San Fransisco recently protected their recently-expanded public-private system (now called Ford GoBike, a sign that even automobile behemoth Ford sees the money in bike sharing) by passing harsh and limiting stationless bike share regulations that far exceed the regulations on the Ford-sponsored system or even on scooter and car sharing services. Their loss is Seattle’s gain, because both Spin and LimeBike are Bay Area companies who are investing here first instead.
Spin is fixing bugs and building a better bike
Spin’s first week hasn’t been without some hiccups and bugs, which isn’t surprising for any young company offering a new service like this. Readers initially reported issues using the app, especially on Android phones, but at least some of those issues appear to have been fixed. So if you had trouble last week, give it another try.
But most complaints have been about the bikes themselves. The gearing is too high to climb many of the city’s hills without standing, the shifters are sometimes jammed, the brakes aren’t as strong as they could be, the rear only has a reflector instead of a light (legal, but not preferred), and the headlights are flimsy and don’t come on automatically unless switched on (the switch is not immediately obvious, leading some people to think the lights are broken). Also, people have started to steal the seatposts and saddles. For a buck, these aren’t dealbreakers for many people (OK, the headlight and saddle are pretty important), but they are areas for improvement if the service really wants to get wider use.
The good news, however, is that Spin has heard these complaints and already has a second generation bike in the works for their August expansion that should address these issues. They also say they will be retrofitting their current fleet. From Spin:
Twelve is our newest Spin bike specifically designed based on your feedback, Seattle. Yes it’s still orange. But among its many upgrades, here’s a couple we’re particularly excited about:
Gearing. For a public bikeshare, what matters most is not the number gear ratios (or “speeds”), but the individual gear ratios themselves and the reliability of the hub. We’ve reduced our gear 1 ratio by at least 25%, in our quest to provide the best gear ratio, whether you’re riding up Capitol Hill or down 2nd.
Center mounted dual kickstands. Our new kickstand keeps our bikes upright and stable between rides.
Lights. Instead of a rear reflector, we now have a nifty new solar-powered rear light! And look forward to an all new dynamo front light, which is even more durable and stays on after you stop. Safety first.
Brakes. Our front and back brakes by Minnesota’s Promax will give you even more stopping power as you zip down slopes.
Twelve hits the streets this August. We’d love your feedback once again, as we work towards the perfect bike together.
Wait, There’s More
August feels like forever, so we’ll be upgrading our current fleet with some of Twelve’s signature parts, starting this week. Our mechanics will be all around town, so drop by and say hi!

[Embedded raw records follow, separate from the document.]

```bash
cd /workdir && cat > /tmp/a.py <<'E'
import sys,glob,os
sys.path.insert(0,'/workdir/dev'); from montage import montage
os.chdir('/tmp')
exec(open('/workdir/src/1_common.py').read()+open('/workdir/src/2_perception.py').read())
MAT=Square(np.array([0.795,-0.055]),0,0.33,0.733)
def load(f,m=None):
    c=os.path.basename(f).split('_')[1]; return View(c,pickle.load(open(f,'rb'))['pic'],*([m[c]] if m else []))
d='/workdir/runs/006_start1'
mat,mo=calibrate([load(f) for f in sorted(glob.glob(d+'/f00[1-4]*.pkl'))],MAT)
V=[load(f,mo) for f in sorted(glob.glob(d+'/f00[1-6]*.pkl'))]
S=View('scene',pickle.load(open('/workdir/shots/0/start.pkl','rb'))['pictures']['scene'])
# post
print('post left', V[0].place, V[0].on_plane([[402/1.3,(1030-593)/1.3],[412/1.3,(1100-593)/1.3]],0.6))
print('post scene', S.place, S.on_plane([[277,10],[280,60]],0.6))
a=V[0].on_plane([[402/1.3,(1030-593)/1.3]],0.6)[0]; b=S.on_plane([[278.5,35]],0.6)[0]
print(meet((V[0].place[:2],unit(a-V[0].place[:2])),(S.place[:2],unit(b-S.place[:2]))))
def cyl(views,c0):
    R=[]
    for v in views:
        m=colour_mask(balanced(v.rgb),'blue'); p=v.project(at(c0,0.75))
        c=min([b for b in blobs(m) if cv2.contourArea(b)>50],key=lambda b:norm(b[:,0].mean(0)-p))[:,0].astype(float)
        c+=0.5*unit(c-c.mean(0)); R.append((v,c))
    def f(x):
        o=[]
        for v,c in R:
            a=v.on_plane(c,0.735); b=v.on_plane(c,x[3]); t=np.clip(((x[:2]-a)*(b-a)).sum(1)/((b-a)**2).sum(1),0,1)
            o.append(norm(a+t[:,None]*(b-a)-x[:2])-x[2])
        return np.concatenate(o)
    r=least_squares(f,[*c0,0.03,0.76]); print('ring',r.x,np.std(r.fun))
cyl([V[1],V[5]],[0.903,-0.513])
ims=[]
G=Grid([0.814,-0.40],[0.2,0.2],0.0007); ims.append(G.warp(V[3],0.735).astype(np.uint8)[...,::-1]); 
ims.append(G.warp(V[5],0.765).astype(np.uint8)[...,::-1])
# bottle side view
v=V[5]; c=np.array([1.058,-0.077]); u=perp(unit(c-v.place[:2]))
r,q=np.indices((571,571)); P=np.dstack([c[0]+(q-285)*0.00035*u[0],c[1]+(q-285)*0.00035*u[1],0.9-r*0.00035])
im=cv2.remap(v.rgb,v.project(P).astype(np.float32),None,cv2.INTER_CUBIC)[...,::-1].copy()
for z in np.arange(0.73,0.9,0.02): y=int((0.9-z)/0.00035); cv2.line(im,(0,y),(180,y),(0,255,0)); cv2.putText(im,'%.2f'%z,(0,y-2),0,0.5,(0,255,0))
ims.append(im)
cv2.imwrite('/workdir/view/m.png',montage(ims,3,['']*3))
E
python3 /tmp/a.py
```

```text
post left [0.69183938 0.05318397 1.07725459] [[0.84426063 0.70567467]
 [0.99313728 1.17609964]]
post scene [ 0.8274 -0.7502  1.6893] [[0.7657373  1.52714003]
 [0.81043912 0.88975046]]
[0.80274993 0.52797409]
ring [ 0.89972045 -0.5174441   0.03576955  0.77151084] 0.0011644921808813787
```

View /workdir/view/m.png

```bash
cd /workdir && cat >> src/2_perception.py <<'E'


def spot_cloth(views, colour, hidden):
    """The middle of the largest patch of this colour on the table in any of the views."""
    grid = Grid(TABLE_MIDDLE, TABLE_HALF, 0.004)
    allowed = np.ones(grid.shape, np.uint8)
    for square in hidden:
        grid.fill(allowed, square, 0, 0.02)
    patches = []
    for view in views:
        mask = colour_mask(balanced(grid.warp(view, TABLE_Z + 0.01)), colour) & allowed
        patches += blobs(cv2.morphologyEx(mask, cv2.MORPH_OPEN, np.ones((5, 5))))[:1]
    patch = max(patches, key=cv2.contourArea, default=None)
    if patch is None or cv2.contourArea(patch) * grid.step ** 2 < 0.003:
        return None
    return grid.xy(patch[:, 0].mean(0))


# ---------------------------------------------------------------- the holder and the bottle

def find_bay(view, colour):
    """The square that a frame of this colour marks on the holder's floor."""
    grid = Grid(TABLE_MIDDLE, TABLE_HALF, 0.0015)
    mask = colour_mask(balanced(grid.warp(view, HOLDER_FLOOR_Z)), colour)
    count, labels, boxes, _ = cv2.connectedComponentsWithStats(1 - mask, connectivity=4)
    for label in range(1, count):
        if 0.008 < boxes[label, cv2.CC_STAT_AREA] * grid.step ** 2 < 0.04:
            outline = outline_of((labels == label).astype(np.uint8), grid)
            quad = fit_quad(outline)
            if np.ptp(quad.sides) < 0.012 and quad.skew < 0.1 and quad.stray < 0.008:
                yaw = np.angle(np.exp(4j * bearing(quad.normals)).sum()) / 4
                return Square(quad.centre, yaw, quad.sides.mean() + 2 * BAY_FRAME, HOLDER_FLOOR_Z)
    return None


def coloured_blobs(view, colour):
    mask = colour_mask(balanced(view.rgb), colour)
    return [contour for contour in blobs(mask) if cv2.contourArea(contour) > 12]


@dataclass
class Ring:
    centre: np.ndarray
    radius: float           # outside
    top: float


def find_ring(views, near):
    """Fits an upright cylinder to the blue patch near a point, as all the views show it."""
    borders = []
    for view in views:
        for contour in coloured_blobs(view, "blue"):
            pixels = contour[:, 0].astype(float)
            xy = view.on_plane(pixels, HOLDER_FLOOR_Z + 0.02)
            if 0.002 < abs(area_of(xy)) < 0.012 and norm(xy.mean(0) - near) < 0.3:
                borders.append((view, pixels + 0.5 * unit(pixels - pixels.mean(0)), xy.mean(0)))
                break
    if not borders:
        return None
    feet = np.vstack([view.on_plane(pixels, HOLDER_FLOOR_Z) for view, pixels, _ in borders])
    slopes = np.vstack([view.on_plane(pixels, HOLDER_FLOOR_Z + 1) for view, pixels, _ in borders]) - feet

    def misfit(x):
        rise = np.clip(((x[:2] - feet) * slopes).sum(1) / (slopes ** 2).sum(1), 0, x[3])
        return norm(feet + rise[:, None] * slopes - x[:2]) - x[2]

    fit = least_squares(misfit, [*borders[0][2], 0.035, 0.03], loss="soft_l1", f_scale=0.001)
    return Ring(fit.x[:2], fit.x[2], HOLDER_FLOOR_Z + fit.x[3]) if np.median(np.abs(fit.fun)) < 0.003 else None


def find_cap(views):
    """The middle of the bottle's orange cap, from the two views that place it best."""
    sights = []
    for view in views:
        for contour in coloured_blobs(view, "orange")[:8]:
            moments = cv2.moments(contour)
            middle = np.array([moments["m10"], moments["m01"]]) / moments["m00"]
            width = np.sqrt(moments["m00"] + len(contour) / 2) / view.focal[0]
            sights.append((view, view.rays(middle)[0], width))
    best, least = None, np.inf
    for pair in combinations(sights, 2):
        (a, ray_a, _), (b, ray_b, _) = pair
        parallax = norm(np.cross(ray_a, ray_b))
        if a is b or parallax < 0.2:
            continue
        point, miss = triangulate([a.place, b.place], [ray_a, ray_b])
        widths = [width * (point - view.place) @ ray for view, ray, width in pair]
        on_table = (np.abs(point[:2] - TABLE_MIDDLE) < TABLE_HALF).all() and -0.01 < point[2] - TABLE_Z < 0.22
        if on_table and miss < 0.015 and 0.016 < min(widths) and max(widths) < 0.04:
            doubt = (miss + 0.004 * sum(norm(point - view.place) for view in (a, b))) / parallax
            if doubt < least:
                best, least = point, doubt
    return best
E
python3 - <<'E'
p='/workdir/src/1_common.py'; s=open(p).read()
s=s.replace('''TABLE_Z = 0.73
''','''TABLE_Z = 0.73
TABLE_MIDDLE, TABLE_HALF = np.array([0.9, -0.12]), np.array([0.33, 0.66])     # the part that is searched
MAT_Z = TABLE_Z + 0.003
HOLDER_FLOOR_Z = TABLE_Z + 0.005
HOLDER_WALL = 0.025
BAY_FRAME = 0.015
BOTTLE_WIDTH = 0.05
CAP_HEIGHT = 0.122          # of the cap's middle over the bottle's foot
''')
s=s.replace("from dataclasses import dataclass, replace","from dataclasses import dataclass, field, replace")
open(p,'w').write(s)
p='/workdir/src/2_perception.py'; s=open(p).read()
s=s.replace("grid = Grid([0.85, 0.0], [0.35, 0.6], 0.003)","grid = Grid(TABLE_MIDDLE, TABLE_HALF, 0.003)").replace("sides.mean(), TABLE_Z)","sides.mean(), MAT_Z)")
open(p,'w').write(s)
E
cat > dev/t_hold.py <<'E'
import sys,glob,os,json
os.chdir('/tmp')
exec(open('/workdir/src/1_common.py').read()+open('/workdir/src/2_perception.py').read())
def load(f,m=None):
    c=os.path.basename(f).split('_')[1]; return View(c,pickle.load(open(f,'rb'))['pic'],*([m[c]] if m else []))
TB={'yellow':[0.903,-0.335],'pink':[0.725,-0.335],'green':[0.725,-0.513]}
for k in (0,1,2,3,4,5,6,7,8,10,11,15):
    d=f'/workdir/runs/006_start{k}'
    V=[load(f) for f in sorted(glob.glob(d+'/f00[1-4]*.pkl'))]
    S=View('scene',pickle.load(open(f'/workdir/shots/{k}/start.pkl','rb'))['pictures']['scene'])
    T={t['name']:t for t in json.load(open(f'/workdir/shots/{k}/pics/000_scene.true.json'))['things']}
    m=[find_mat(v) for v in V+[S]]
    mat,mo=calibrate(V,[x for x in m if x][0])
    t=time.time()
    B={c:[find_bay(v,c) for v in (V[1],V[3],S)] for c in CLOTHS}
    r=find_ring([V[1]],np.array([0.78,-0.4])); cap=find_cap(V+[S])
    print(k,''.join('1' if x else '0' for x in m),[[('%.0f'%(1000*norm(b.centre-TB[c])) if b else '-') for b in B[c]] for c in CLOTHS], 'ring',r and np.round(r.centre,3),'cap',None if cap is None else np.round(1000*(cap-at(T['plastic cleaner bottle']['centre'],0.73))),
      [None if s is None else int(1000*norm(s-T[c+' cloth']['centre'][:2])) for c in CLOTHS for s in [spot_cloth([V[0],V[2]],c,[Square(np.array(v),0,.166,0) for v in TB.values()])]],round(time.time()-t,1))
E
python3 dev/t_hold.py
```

This is a very quick response to user feedback. Within a month, they plan to address a huge number of seemingly big issues with their bikes to get them right for Seattle. The ability to be nimble like this is another advantage Spin has over traditional U.S. bike share systems.
Of course, this is a game of startups. It’s impossible to know who will succeed, who will fold, who will buy who and how any of this is going to be working in 6 months or a year. It’s exciting and volatile. And if these companies only get half as far as they think they can, our city is going to need a hell of a lot more safe and connected bike lanes to serve the big increase in biking.
At a time when our streets are more and more clogged with cars, this private bike share movement is the only serious and immediate response to the problem happening right now. It is in everyone’s best interest that these companies succeed. This is one more reason why the city needs to build the Basic Bike Network as soon as possible. Intimidating streets in our central neighborhoods remains the biggest impediment to more people biking there.